I went into his kitchen and gratefully drank down two large glassfuls of water from the cold tap. And still I was thirsty. How Dave could drink nothing after a session in that sauna was beyond me.

I followed Dave’s directions to the guest bathroom and had a shower but still had to wait downstairs for more than twenty minutes before he reappeared dressed in a dark green polo shirt, blue jeans and trainers, his standard work attire.

Whereas most top jockeys still dressed in suits and ties to go to the races in order to impress the owners and trainers, Dave Swinton had long forgone such niceties. Nowadays, Royal Ascot and the Derby meeting apart, racing in general was a more casual affair, and the current champion jockey was the most casual of them all.

‘I’m going to Newbury now,’ he said, picking up a grip that was lying in the hallway. ‘I want to run the course before the first.’

I looked at my watch. It was coming up to ten o’clock.

‘I came by train and taxi,’ I said. ‘Can you give me a lift?’

‘Where to?’

‘Newbury racecourse will be fine,’ I said. ‘I’ll watch the Hennessy and then take the train back to town.’

‘Why don’t you drive like everyone else?’ he said, clearly irritated.

‘I’ve no car,’ I said. ‘I don’t need one in London. I’ll come with you.’

He could hardly say no but I could tell that he wasn’t that happy. Whatever he had decided to tell me at seven o’clock that morning, he had clearly changed his mind since, and half an hour of us together in his car was not on his agenda, friends or not.

‘OK,’ he said grudgingly. ‘Are you ready?’


He drove the Jaguar at speed out of Lambourn up Hungerford Hill, the only sound being the roar of the car’s powerful engine, but if he thought I wasn’t going to say something, he was much mistaken.

‘Tell me about the race you didn’t win.’

‘Please, Jeff.
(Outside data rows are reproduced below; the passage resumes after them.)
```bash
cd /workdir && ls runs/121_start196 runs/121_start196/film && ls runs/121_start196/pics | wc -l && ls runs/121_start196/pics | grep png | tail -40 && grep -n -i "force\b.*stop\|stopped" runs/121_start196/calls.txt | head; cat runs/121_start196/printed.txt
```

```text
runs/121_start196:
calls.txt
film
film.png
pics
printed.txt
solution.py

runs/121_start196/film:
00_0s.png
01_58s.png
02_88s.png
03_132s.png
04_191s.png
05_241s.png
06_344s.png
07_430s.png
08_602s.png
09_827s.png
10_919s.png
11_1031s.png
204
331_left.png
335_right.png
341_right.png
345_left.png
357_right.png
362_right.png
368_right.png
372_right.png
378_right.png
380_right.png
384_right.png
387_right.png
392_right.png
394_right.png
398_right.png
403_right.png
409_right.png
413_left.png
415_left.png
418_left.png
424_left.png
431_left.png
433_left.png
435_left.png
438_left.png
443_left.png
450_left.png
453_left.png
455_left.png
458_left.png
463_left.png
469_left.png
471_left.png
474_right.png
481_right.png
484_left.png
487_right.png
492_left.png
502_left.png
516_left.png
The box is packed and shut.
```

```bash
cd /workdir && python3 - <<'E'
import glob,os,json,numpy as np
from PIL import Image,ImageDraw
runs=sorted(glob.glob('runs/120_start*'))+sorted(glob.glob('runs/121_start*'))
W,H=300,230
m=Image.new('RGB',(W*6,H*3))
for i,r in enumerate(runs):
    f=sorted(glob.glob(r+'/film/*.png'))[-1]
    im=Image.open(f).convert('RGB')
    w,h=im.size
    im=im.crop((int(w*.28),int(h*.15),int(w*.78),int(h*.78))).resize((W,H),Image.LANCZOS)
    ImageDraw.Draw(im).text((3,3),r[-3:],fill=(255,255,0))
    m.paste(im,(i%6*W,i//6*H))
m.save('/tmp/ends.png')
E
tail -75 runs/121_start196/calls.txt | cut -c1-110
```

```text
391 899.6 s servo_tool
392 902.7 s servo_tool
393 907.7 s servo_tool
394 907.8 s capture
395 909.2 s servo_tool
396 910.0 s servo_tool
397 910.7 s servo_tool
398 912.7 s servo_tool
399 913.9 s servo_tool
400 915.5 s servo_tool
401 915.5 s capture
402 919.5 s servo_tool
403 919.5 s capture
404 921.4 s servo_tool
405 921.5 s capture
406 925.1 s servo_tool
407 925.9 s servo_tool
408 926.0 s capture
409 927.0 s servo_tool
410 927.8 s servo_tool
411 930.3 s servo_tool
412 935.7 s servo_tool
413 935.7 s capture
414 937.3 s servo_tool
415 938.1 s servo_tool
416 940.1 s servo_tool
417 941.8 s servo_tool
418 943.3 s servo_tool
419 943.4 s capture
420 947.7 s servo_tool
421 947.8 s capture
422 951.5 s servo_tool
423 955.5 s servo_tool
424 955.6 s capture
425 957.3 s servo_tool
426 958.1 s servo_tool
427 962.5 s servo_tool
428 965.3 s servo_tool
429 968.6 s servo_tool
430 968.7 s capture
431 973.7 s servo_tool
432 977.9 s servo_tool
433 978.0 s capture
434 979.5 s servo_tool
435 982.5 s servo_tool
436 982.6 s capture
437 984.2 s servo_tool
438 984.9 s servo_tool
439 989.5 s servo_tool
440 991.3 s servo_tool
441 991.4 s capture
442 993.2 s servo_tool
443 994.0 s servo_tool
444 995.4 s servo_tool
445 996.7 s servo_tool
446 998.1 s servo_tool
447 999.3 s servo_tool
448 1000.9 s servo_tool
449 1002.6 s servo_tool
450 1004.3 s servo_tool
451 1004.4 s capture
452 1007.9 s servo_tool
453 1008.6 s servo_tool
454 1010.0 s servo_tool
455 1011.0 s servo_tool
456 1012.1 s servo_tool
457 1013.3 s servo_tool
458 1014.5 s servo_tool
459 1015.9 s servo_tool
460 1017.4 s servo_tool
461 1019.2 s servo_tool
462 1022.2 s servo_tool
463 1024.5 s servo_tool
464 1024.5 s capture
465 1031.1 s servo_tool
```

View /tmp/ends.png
I told you to forget it.’

‘I can’t,’ I said.

‘Try.’

He drove on in silence past The Hare public house and on towards the M4 junction, overtaking a line of slower vehicles with ease.

‘Which race was it?’ I asked.

He ignored me. We turned eastwards, accelerating onto the motorway.
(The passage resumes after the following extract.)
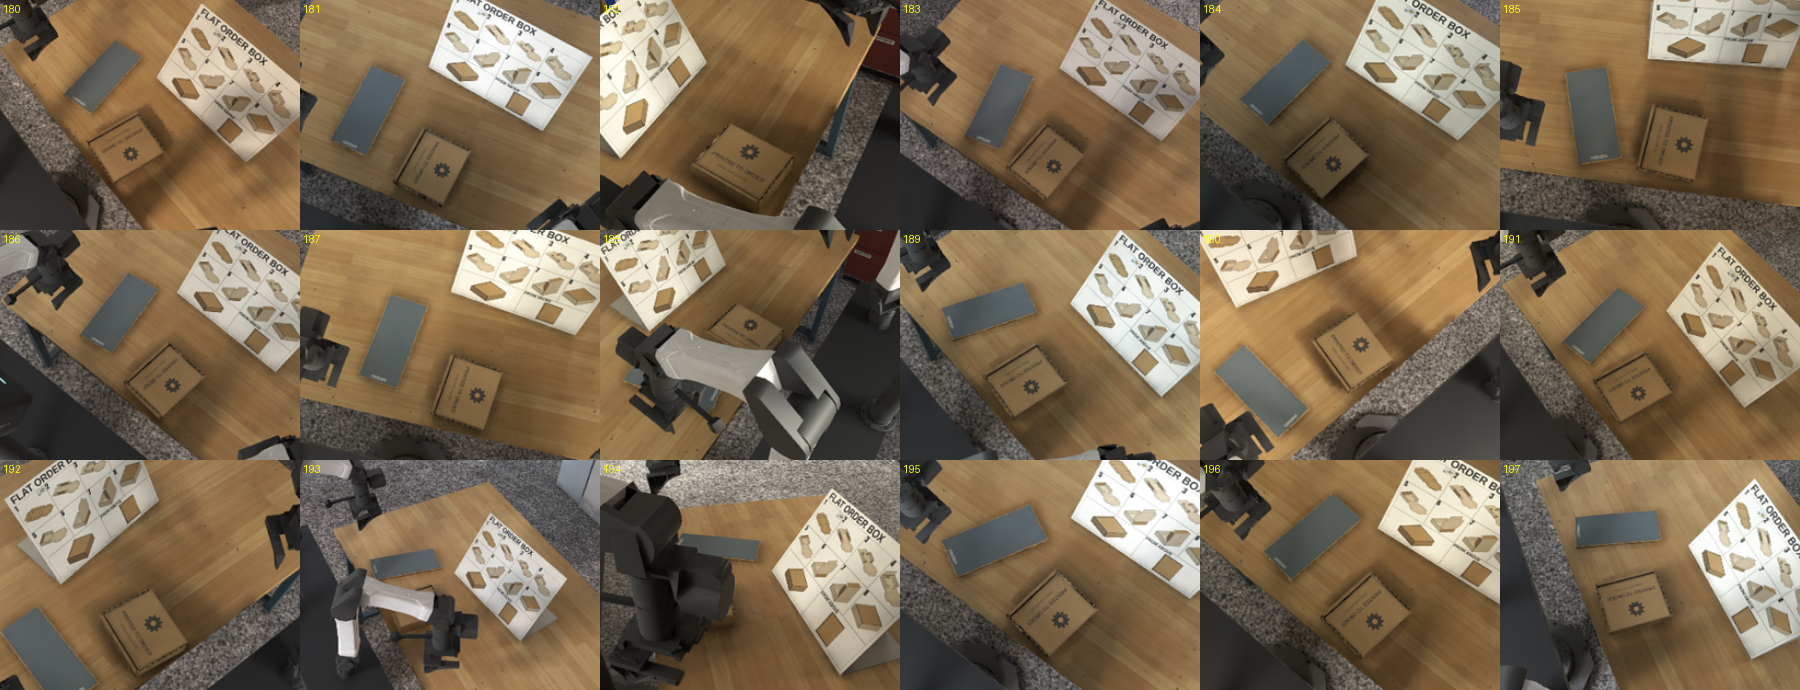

‘Come on, Dave, you asked me to come all this way because you had something to tell me that couldn’t be said on the phone. So here I am. Speak to me.’

He concentrated hard on the road ahead and said nothing as the Jaguar’s speedo climbed rapidly past a hundred miles per hour.

‘Are you in some sort of trouble?’ I asked, although he certainly would be if what he’d told me were true.

He eased up on the power and pulled over towards the left. For a nasty moment I thought he was going to stop on the hard shoulder and chuck me out, but he didn’t. He just drove sedately along in the inside lane at a mere eighty-five.

‘Jeff, can I speak to you off the record?’ he asked again.

‘You know I can’t agree to that. This is my job.’

‘It’s my bloody job that I’m more worried about.’

We took the slip road off the motorway at the Newbury turning and I sat and waited quietly while he negotiated the traffic lights on the roundabout.

‘Look, I’ll keep what you say confidential if I can,’ I said, encouraging him to go on. ‘But no promises.’

He must know that I was obliged to report any breach of the rules to the BHA Disciplinary Committee.

He sighed deeply. ‘I need your help.’

‘Ask away.’

‘I’m being blackmailed.’

‘Who by?’ I asked as calmly as I could.

‘I don’t know,’ he said. ‘Someone who knows more than they should about my financial affairs.’

‘And aren’t your financial affairs in order?’

‘Yeah, of course they are.’ He paused. ‘But, you know, working out the bloody tax is complicated. Maybe I take a few shortcuts.’

‘By not declaring certain things?’

‘Yeah, maybe. But why should I pay tax on gifts?’

It depended if the ‘gifts’ were actually payments for services rendered.

‘How much were these gifts that you didn’t declare?’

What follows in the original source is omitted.